Sepsis and related multiple organ dysfunction are a major cause of mortality and morbidity, responsible for over 215 000 deaths per year in the US. Despite growing understanding of the pathomechanism of sepsis, treatment options are still limited primarily to antibiotics, glucocorticoids, and supportive measures. There is wide consensus that mitochondrial dysfunction, so called cytopathic hypoxia, develops over the course of sepsis, and becomes the defining feature of the late stage of the process. Cytopathic hypoxia is characterized by a reversible suppression of mitochondrial complex I, ATP production and oxygen consumption which result in immunosuppression and widespread organ failure. Experimental manipulations, such as overexpression of transcription factors that enhance mitochondrial biogenesis (e.g. the mitochondrial transcription factor A, TFAM), have been found effective in models of sepsis but clinical applications are hampered by lack of suitably powerful pharmacological biogenesis stimulators. Gencia developed a recombinant form of human TFAM (rhTFAM), modified to allow it to traverse cellular barriers and to be specifically imported into mitochondria. After being injected rhTFAM enters mitochondria in all tissues examined so far and acts as a transcription factor, rapidly (within hours) increasing complex I activity, oxygen consumption, mitochondrial mass and maximum ATP output by up to 150%, while decreasing ROS production. The magnitude, speed and persistence of mitochondrial biogenesis stimulation achieved with rhTFAM are larger than with any pharmacological agents described in the literature. Behaviorally, healthy mice treated with rhTFAM increased running endurance (rotarod latency) by 300%, and there were no significant side-effects over up to 10 months of dosing even in mice aged 34 months. Preliminary LPS sepsis animal model experiments show significantly improved survival in mice treated with rhTFAM. In this Phase I SBIR project we will test whether rhTFAM is capable of reversing of the cytopathic hypoxia observed in an LPS model of sepsis.

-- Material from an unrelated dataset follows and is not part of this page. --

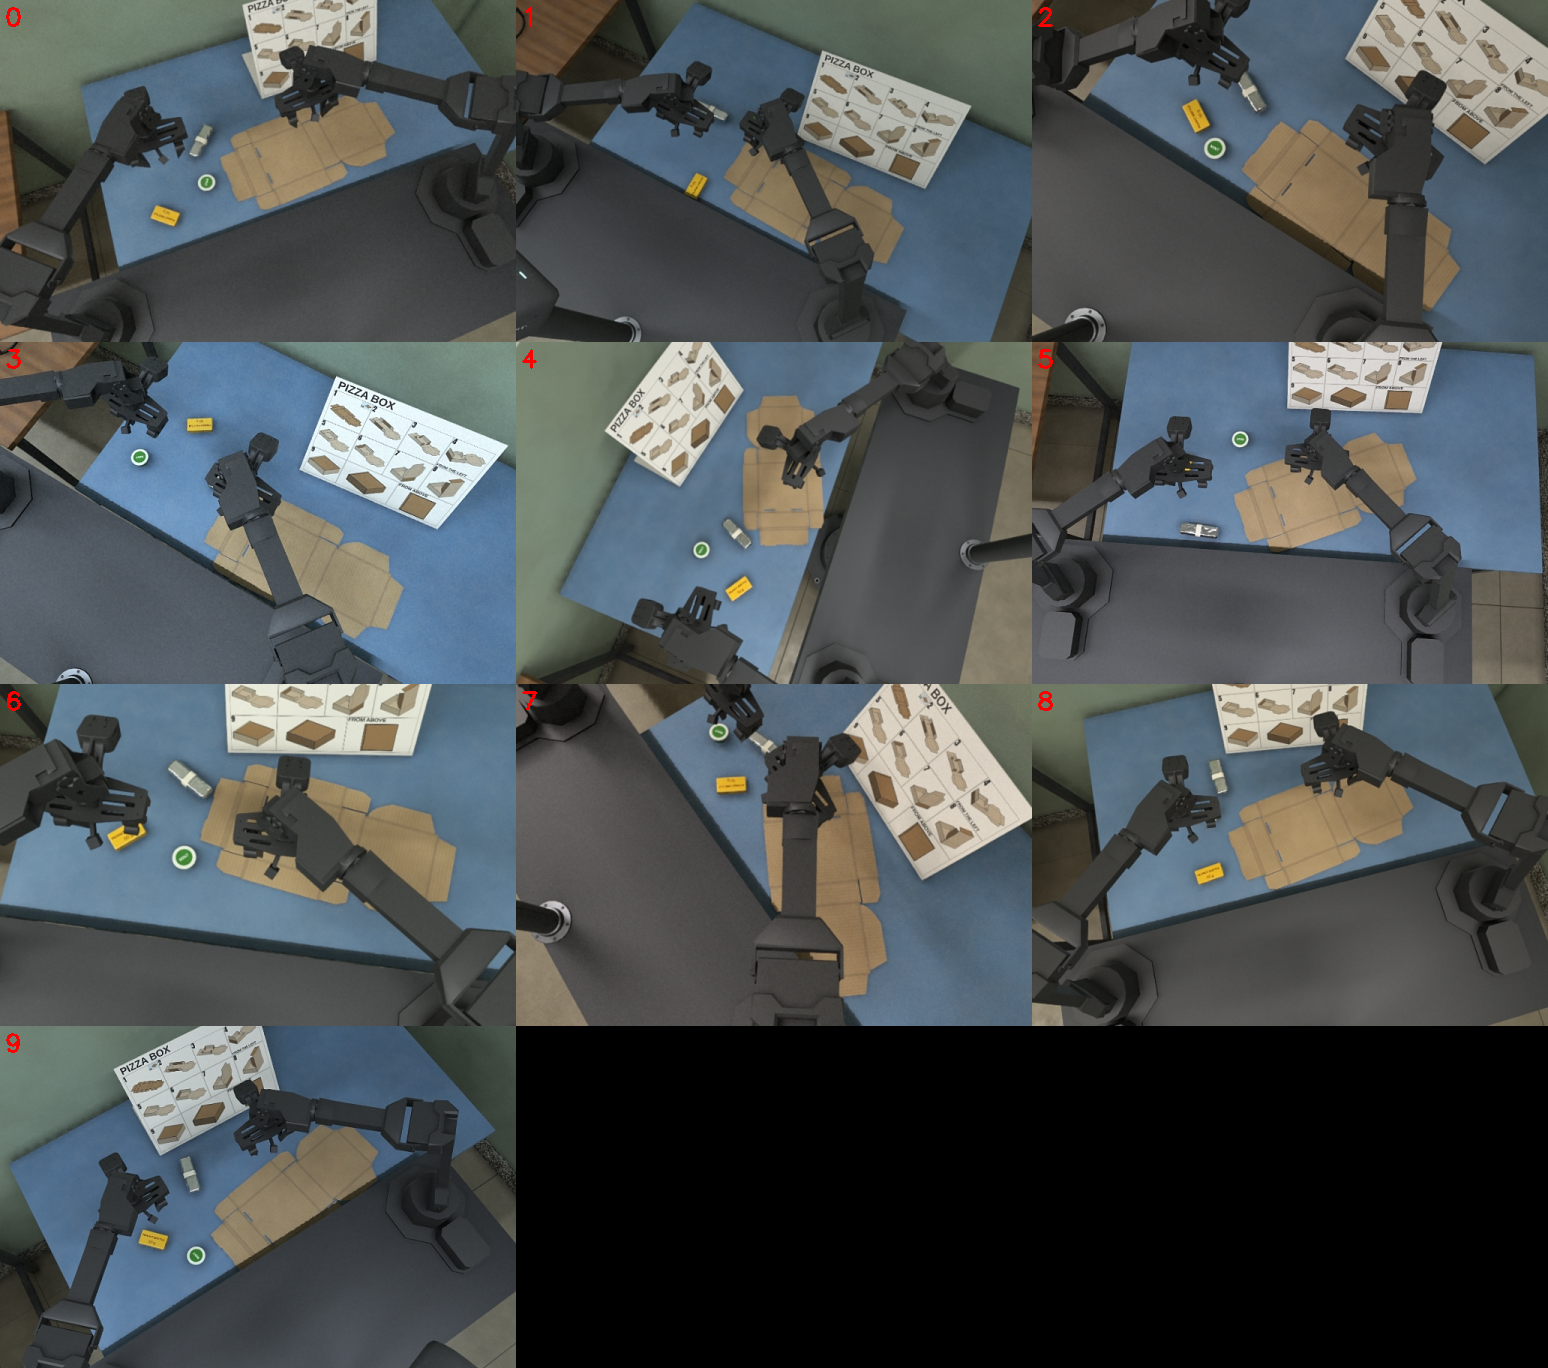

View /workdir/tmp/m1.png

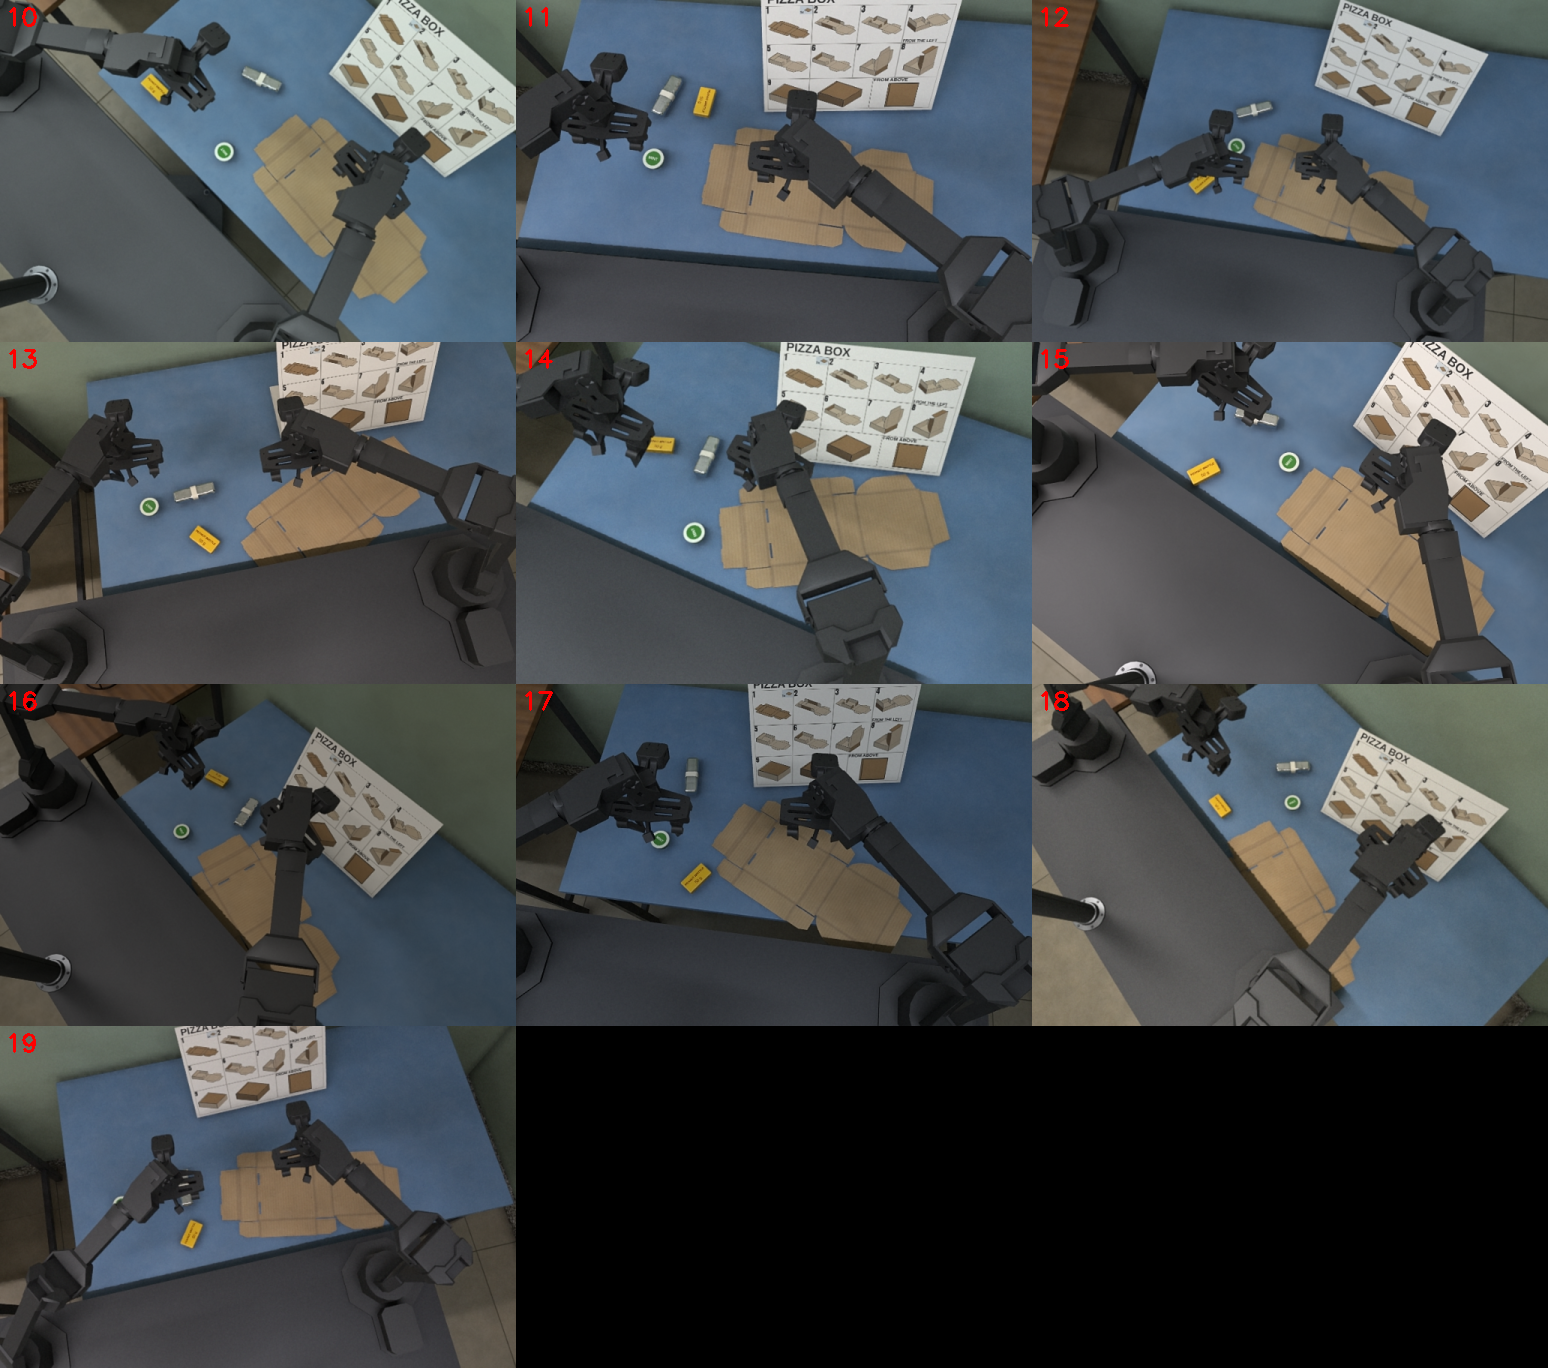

Specific aims of the project are: 1) Determine if rhTFAM treatment ameliorates inflammation, mitochondrial function, and cell death in HepG2 and human primary liver cells challenged with LPS 2) Determine whether rhTFAM treatment alters mortality in c57/bl6 mice challenged with LPS. Confirmation of a beneficial effect of rhTFAM in LPS models of sepsis would pave the way for Phase II SBIR work where rhTFAM would be used in the CLP (cecal ligation and puncture) model of sepsis.
The aims carried out under this proposal will show feasibility for rhTFAM as a treatment for Sepsis. Sepsis is a systemic inflammatory response to infection and other severe stressors, and is the leading cause of death in the ICU setting, responsible for 215,000 fatalities per year in the US. Despite growing understanding of the pathomechanism of sepsis, treatment options are still limited primarily to antibiotics, glucocorticoids, and supportive measures.